Wenn Microsoft Defender Antivirus mit Echtzeitschutz ausgeführt wird, ist es nicht mehr erforderlich, Überprüfungen zu planen. Sie sollten mindestens einmal einen Scan durchführen, um eine Ausgangsbasis festzulegen. Bei Bedarf wird dann der Linux Crontab in der Regel verwendet, um Microsoft Defender Antivirusscans und Protokollrotationsaufgaben zu planen. Weitere Informationen finden Sie unter Planen von Überprüfungen mit Microsoft Defender for Endpoint (Linux).

Die EDR-Funktion (Endpoint Detection and Response) ist immer aktiv, wenn Microsoft Defender for Endpoint auf Linux installiert ist. EDR-Funktionen können über die Befehlszeile oder Konfiguration mithilfe globaler Ausschlüsse deaktiviert werden. Weitere Informationen zur Problembehandlung bei EDR finden Sie in den Abschnitten "Nützliche Befehle " und "Nützliche Links " (in diesem Artikel).

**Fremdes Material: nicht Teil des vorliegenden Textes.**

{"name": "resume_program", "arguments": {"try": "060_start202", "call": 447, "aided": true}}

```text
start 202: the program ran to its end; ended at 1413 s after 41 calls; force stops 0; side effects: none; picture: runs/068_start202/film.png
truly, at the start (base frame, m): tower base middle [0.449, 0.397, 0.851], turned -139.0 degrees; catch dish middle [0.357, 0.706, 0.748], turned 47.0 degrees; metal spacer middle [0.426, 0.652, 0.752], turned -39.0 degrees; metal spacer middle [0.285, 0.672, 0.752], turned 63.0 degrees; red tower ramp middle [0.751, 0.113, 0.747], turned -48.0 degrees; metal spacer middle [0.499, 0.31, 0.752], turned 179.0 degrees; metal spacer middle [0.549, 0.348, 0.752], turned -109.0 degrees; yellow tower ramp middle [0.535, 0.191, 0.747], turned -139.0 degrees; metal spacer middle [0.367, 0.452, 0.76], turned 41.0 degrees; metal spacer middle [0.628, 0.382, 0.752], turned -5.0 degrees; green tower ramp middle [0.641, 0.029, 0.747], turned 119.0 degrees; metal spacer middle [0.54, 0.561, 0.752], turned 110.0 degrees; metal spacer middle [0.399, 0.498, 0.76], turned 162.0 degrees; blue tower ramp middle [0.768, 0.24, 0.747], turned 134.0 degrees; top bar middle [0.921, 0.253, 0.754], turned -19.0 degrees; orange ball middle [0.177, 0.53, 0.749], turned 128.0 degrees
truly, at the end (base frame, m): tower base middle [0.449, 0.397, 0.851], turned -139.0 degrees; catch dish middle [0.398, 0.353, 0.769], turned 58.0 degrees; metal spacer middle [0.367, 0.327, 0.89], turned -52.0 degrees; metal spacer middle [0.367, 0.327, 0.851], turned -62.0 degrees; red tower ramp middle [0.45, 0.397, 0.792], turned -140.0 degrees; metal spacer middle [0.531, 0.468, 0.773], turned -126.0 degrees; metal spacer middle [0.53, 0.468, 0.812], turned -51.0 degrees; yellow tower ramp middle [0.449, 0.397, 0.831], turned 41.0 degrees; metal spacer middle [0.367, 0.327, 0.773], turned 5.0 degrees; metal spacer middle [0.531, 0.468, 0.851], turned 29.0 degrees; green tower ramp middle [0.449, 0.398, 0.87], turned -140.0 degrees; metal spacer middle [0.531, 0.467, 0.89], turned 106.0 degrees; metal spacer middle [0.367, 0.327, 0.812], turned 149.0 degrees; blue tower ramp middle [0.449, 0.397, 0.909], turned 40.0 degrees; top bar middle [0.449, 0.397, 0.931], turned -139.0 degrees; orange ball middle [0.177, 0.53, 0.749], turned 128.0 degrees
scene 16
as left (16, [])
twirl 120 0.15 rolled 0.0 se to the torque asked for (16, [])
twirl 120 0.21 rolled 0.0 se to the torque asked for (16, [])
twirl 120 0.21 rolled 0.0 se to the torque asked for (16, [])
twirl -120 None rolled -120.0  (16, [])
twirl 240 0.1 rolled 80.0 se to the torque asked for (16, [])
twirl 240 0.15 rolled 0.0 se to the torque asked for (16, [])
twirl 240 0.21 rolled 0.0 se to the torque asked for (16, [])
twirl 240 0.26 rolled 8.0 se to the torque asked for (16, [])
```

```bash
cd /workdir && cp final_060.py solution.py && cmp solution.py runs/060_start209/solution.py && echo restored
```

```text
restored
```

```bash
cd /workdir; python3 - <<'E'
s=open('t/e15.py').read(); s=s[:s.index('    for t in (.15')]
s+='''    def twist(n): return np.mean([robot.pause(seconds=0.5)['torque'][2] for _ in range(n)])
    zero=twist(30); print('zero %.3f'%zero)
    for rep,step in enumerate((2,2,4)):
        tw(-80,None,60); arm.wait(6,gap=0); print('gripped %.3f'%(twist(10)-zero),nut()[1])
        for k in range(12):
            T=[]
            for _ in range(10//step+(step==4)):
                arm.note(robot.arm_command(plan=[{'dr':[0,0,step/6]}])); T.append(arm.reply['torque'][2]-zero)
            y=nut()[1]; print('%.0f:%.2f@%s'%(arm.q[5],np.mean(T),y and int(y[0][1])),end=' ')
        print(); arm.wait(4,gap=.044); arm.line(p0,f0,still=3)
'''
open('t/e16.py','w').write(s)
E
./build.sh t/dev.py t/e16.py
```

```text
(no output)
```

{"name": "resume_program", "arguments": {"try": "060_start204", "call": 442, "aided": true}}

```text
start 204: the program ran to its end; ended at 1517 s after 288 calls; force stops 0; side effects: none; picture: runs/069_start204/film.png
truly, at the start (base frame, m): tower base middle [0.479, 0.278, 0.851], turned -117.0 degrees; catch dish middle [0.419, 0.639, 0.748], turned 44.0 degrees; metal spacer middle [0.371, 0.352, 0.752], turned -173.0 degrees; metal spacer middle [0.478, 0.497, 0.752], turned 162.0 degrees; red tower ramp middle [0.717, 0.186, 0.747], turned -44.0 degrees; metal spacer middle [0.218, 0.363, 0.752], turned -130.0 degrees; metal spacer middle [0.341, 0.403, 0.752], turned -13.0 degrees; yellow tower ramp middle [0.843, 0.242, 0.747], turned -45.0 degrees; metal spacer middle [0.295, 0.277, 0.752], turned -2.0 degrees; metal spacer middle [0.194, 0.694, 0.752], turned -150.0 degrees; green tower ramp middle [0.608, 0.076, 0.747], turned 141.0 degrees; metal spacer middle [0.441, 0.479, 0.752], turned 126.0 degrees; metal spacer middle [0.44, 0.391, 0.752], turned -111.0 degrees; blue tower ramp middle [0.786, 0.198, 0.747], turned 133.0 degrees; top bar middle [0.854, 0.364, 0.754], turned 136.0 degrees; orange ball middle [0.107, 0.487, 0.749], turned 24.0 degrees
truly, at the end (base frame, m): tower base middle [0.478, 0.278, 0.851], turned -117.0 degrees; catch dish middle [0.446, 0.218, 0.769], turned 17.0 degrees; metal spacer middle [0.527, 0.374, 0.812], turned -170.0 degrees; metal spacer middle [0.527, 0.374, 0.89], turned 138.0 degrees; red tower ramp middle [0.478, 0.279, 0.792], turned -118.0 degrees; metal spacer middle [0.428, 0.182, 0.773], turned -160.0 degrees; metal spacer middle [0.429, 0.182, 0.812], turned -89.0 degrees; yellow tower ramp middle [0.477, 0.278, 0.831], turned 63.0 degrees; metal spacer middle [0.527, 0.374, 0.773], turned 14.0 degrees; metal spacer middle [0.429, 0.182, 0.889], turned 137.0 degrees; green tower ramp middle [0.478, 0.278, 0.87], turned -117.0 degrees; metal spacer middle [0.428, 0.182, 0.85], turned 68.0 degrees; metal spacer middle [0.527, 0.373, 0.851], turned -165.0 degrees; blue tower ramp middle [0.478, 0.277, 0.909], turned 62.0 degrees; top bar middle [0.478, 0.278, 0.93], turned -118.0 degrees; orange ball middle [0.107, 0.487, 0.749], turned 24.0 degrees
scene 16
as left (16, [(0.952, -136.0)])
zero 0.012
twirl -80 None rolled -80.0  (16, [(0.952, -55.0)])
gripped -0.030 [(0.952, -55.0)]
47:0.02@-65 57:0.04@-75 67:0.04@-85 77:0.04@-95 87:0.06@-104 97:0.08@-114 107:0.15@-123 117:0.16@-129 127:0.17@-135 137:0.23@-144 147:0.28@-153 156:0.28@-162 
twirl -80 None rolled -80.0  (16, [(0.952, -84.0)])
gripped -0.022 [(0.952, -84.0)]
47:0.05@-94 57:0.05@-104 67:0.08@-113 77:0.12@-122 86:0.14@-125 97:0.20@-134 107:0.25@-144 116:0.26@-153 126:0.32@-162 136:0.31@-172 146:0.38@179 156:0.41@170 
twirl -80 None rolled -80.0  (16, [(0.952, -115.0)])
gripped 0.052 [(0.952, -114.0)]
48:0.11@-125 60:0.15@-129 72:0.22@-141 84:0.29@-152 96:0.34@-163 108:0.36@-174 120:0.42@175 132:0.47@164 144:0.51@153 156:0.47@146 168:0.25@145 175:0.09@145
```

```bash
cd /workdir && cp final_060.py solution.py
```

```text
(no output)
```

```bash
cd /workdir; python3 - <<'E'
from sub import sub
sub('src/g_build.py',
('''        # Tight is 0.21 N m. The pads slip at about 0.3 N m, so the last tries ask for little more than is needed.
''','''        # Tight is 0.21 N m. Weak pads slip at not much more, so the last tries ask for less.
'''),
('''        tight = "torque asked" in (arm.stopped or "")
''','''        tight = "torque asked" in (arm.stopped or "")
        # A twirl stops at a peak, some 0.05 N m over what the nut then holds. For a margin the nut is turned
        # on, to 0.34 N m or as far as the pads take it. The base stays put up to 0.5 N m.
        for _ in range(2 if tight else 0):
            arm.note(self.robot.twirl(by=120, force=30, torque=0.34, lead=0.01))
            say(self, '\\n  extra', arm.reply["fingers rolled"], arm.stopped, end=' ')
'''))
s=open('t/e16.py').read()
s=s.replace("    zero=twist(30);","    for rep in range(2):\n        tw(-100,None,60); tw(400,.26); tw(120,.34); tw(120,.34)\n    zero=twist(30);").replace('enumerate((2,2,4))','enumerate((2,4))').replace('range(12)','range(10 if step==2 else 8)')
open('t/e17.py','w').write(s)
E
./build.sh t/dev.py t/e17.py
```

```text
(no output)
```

Wichtige Konfigurationseinstellungen für Microsoft Defender for Endpoint in SAP on Linux

Es wird empfohlen, die Installation und Konfiguration von Defender für Endpunkt mit dem Befehl mdatp healthzu überprüfen.

Folgende wichtige Parameter werden für SAP-Anwendungen empfohlen:

healthy = true
release_ring = Production (Prerelease and insider rings shouldn't be used with SAP Applications.)
real_time_protection_enabled = true  (Real-time protection can be enabled for SAP NetWeaver applications and enables real-time IO interception.)
automatic_definition_update_enabled = true
definition_status = "up_to_date" (Run a manual update if a new value is identified.)
edr_early_preview_enabled = "disabled" (If enabled on SAP systems it might lead to system instability.)
conflicting_applications = [ ] (Other antivirus or security software installed on a VM such as Clam.)
supplementary_events_subsystem = "ebpf" (Don't proceed if ebpf isn't displayed. Contact the security admin team.)

Informationen zur Behandlung von Installationsproblemen finden Sie unter Behandeln von Installationsproblemen für Microsoft Defender for Endpoint auf Linux.

Ihr Unternehmenssicherheitsteam sollte eine vollständige Liste der Antivirusausschlüsse von den SAP-Administratoren erhalten (in der Regel das SAP-Basisteam). Es wird empfohlen, zunächst Folgendes auszuschließen:

  • DBMS-Datendateien, Protokolldateien und temporäre Dateien, einschließlich Datenträgern mit Sicherungsdateien
  • Der gesamte Inhalt des SAPMNT-Verzeichnisses
  • Der gesamte Inhalt des SAPLOC-Verzeichnisses
  • Der gesamte Inhalt des TRANS-Verzeichnisses
  • HANA: schließen /hana/shared, /hana/data und /hana/log aus. Siehe Hinweis 1730930.
  • SQL Server: Konfigurieren der Antivirensoftware für die Verwendung mit SQL Server
  • Oracle: Siehe „How To Configure Anti-Virus On Oracle Database Server“ (Doc ID 782354.1).
  • DB2: IBM-Dokumentation: Welche DB2-Verzeichnisse mit Antivirensoftware ausgeschlossen werden sollen
  • SAP ASE: kontaktieren Sie SAP.
  • MaxDB: kontaktieren Sie SAP.
  • Adobe Document Server, SAP-Archivverzeichnisse, TREX, LiveCache, Content Server und andere eigenständige Engines müssen sorgfältig in Nichtproduktionslandschaften getestet werden, bevor Sie Defender für Endpunkt in der Produktion bereitstellen.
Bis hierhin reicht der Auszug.